Kenapa rasa memiliki begitu angkuh, bebal, dan keras kepala?
Dua tahun ke belakang, aku sibuk menata perasaanku, menata pikiranku, menata hal-hal yang kutinggalkan di belakang, menata...hidupku. Dua tahun ke belakang terasa seperti musim perenungan panjang. Aku banyak berpikir, dan sialnya, semakin banyak aku berpikir, semakin banyak aku menangis pula. Rasanya seperti tas berat yang sudah kulepaskan dari bahuku jauh-jauh hari kembali kupikul lagi dengan beban dua kali lipat.
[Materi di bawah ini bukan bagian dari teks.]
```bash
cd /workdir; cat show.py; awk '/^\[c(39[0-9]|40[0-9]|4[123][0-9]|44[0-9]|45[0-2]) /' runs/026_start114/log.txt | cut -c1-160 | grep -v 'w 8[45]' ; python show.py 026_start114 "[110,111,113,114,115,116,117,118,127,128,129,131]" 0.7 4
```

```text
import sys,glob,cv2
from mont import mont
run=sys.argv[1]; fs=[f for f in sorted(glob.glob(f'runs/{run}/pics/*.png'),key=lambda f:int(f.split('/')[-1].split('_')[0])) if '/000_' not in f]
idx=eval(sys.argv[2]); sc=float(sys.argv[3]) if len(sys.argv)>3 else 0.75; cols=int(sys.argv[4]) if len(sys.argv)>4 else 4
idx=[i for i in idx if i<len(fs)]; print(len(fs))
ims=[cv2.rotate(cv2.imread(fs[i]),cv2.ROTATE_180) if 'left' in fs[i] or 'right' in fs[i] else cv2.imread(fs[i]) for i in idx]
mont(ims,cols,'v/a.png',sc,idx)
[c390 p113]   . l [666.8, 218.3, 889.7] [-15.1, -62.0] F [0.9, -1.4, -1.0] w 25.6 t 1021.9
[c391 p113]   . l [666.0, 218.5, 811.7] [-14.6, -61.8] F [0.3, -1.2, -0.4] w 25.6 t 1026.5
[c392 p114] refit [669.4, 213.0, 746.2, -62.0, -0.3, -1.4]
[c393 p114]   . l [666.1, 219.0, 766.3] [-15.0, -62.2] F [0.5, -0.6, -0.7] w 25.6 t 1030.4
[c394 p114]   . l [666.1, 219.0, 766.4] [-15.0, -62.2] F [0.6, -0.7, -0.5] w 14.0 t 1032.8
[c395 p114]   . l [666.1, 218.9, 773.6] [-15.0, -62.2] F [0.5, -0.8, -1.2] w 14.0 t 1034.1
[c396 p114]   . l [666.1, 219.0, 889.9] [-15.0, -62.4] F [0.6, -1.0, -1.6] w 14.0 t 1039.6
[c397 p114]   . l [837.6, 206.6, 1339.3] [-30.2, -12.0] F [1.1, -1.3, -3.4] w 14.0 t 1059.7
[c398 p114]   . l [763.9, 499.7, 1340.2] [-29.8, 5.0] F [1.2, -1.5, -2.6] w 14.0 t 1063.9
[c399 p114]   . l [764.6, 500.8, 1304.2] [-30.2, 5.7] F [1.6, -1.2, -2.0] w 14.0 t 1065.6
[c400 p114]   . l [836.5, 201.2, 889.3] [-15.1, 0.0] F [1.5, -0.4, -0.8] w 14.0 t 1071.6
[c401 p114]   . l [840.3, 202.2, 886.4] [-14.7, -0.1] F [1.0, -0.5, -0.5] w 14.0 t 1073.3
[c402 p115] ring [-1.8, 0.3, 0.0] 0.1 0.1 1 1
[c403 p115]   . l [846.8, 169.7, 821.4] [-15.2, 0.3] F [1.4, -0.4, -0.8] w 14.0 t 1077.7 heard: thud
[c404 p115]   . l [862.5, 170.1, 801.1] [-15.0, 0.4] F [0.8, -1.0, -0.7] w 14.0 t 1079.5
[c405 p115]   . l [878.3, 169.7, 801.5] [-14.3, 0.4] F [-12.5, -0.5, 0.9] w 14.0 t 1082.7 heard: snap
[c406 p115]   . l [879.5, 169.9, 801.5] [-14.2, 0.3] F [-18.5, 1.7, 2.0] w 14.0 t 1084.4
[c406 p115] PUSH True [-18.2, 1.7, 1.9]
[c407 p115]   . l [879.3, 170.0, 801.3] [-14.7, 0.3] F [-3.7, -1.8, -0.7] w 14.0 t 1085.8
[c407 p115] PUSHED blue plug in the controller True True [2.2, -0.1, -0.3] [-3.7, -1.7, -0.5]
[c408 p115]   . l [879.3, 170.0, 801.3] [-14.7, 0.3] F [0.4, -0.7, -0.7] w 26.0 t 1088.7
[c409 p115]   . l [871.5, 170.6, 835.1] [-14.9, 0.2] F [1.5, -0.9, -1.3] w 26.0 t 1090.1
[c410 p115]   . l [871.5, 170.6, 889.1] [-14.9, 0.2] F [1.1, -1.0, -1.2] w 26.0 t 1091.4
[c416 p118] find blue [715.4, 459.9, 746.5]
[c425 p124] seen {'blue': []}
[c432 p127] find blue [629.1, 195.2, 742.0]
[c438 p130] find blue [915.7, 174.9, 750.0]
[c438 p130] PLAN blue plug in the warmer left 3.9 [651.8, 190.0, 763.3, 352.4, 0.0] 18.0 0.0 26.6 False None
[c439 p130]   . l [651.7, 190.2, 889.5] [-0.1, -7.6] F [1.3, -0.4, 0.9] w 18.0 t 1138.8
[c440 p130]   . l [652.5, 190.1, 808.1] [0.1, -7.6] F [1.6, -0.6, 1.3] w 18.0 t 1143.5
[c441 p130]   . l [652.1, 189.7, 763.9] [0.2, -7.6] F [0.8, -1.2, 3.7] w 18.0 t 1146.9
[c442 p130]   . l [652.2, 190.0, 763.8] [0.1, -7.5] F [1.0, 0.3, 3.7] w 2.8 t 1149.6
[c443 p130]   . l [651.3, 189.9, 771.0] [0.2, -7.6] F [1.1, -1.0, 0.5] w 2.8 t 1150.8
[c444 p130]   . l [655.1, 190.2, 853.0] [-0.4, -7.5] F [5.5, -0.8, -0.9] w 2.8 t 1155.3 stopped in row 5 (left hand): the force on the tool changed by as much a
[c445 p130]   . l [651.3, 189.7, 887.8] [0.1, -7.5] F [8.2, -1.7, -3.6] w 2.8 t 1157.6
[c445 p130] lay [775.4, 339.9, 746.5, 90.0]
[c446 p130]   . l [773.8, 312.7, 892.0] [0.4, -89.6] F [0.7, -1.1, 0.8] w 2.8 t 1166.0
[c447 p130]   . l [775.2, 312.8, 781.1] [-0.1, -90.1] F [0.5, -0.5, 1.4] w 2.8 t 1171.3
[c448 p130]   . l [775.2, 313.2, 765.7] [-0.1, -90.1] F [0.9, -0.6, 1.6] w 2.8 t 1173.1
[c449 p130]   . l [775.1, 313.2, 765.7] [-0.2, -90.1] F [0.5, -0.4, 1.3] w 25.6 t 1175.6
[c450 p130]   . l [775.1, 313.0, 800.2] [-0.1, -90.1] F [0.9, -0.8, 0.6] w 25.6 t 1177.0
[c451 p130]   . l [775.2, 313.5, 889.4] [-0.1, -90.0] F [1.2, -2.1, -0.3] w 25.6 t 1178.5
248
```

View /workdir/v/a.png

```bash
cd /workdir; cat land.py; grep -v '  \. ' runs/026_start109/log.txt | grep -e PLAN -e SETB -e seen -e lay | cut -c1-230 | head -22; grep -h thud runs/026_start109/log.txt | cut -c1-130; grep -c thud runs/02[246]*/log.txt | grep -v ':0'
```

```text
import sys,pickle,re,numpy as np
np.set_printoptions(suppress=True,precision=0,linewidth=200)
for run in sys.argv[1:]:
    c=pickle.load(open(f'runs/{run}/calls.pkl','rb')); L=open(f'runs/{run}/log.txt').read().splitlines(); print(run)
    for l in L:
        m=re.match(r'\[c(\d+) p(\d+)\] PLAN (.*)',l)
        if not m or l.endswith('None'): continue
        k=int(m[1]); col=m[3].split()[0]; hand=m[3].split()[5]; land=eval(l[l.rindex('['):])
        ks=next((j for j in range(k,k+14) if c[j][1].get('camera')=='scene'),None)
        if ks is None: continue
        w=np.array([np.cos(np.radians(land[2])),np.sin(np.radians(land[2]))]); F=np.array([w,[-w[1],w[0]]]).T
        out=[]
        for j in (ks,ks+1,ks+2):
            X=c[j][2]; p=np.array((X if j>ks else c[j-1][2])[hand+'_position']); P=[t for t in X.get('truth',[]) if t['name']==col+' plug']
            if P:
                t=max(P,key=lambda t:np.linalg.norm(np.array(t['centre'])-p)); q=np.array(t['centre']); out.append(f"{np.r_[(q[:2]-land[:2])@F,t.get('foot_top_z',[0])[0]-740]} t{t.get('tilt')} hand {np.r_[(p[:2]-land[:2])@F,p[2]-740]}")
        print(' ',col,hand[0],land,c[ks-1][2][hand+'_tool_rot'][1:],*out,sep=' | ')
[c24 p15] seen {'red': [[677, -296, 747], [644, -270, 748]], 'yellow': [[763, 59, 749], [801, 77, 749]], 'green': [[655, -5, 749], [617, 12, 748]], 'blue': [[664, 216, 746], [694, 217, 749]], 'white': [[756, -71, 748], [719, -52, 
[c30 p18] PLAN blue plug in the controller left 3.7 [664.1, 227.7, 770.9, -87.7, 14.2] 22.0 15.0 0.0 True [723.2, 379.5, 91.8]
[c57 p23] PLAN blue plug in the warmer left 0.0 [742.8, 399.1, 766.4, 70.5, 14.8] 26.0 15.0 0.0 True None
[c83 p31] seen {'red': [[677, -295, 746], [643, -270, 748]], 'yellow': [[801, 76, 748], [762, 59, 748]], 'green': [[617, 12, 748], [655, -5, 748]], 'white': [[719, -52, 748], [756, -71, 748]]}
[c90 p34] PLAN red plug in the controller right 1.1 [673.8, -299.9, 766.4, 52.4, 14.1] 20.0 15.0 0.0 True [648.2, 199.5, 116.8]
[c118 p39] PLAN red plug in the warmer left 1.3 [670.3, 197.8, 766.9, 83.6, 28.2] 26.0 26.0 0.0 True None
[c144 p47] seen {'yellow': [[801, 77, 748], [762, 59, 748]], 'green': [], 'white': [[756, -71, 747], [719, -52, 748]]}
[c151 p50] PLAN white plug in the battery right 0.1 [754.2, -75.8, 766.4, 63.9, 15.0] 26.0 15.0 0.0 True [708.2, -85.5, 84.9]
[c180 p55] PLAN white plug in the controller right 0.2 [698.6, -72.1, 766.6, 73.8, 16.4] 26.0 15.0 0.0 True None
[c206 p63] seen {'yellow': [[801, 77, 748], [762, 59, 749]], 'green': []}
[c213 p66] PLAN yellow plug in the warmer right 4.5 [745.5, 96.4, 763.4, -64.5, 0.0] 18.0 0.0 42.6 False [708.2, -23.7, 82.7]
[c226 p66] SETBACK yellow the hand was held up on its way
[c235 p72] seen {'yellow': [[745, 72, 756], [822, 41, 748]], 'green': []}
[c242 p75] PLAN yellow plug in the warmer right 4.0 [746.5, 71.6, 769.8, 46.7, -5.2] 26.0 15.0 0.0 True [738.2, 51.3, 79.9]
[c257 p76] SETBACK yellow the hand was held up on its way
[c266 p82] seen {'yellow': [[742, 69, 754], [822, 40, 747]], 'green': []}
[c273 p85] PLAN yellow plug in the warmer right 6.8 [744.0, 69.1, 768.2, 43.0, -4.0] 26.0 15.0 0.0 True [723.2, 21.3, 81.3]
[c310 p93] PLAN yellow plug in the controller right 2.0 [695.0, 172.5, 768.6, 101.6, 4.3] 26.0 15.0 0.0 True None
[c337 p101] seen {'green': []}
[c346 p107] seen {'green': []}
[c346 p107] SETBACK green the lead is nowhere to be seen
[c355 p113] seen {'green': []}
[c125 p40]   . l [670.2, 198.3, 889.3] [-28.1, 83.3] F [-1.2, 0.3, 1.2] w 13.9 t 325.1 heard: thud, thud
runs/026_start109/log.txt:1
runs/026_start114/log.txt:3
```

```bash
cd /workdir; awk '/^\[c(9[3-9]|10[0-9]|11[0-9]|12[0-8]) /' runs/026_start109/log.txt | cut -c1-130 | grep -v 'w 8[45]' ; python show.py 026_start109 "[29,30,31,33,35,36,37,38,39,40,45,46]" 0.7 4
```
Kenapa segala sesuatu yang berurusan dengan hati dan perasaan manusia itu lama sekalli usainya, ya? Kenapa perasaan manusia selalu punya ruang-ruang yang menyediakan tempat bagi kerumitan singgah bahkan menetap? Kenapa rasa memiliki itu begitu angkuh, bebal, dan keras kepala? Kenapa segalanya yang kupikir sudah membaik pada satu waktu bisa kembali jadi senjata yang melukaiku lagi? Pertanyaan-pertanyaan ini jadi sarapan, makan siang, makan malam, juga cemilanku sehari-hari.
Padahal sudah dua tahun lebih berlalu, tetapi ternyata tak banyak yang berubah. Atau sebenarnya banyak yang berubah, tetapi tidak kusadari? Dua tahun cuma hitungan waktu, dan duka cita barangkali tak punya tanggal kadaluwarsa yang pasti. Tak ada yang bisa memastikan dua tahun bisa menghapus banyak hal, menyembuhkan banyak luka, atau membuatku berhasil melupakan sesorang. Tak ada yang menjamin.
Selama ini, aku mengaku sudah berhasil menyelesaikan semuanya. Ya, semuanya. Segala perasaan-perasaan menyebalkan yang masih tersisa, luka-luka yang tak kasat mata, rasa marah yang berapi-api dan dipendam, kupikir segalanya sudah berhasil kuselesaikan dengan baik. Kupikir tak ada lagi amarah itu, tak ada lagi luka itu, tak ada lagi kecewa itu, tak ada lagi ribuan "seandainya" yang kurapal dari mulutku, dan...tak ada lagi kasih sayang yang dipeluk doa-doa baikku.
Tapi tiba-tiba, di hari ini ketika perempuan itu mengirim sebuah pesan entah dari mana bermula, rasanya semuanya seperti baru. Rasanya aku kembali jatuh tersungkur lagi, menolong minta diselamatkan lagi. Aku kembali menangis berjam-jam sambil menyumpal telinga mendengarkan lagu yang sama lagi. Aku kembali berandai-andai lagi, seandainya dulu aku berusaha lebih keras lagi. Aku kembali berharap yang terjadi dulu hanya mimpi buruk yang tak akan jadi nyata lagi. Aku, aku kembali masuk ke kotak gelap ini.
Mungkin aku jadi lebih emosional karena meinilik lagi kalau waktu secepat itu melajunya ya. Orang yang kusayangi dalam buku-bukuku, awal dan akhir dari tulisan-tulisanku, sudah sejauh itu langkahnya. Kami barangkali tidak akan berpapasan di jalan lagi, tidak akan saling menyapa, tidak akan lagi tahu apa yang terjadi dengan kehidupan satu sama lain. Setelah ini barangkali kami benar-benar akan kembali ke kehidupan masing-masing menjadi dua orang yang asing yang terlanjur tahu terlalu banyak satu sama lain.
Mungkin aku masih akan selalu menyimpannya dalam tulisan-tulisanku. mungkin dia masih akan terus membawa secuil kennagan itu untuk diingat bila perlu. Mungkin segalanya tak akan membaik dalam waktu dekat. Mungkin kami akan saling melupakan. Mungkin kami akan saling mengingat. Tak ada yang tahu benar. Manusia kerap kali menipu dirinya sendiri.
Dadaku rasanya sekarang seperti ditindih batu besar. tetapi aku bahkan tak paham bagaimana cara mengeluarkannya karena ternyata menulis ini tak membuatku lega. Kenapa rasa memiliki begitu angkuh, bebal, dan keras kepala?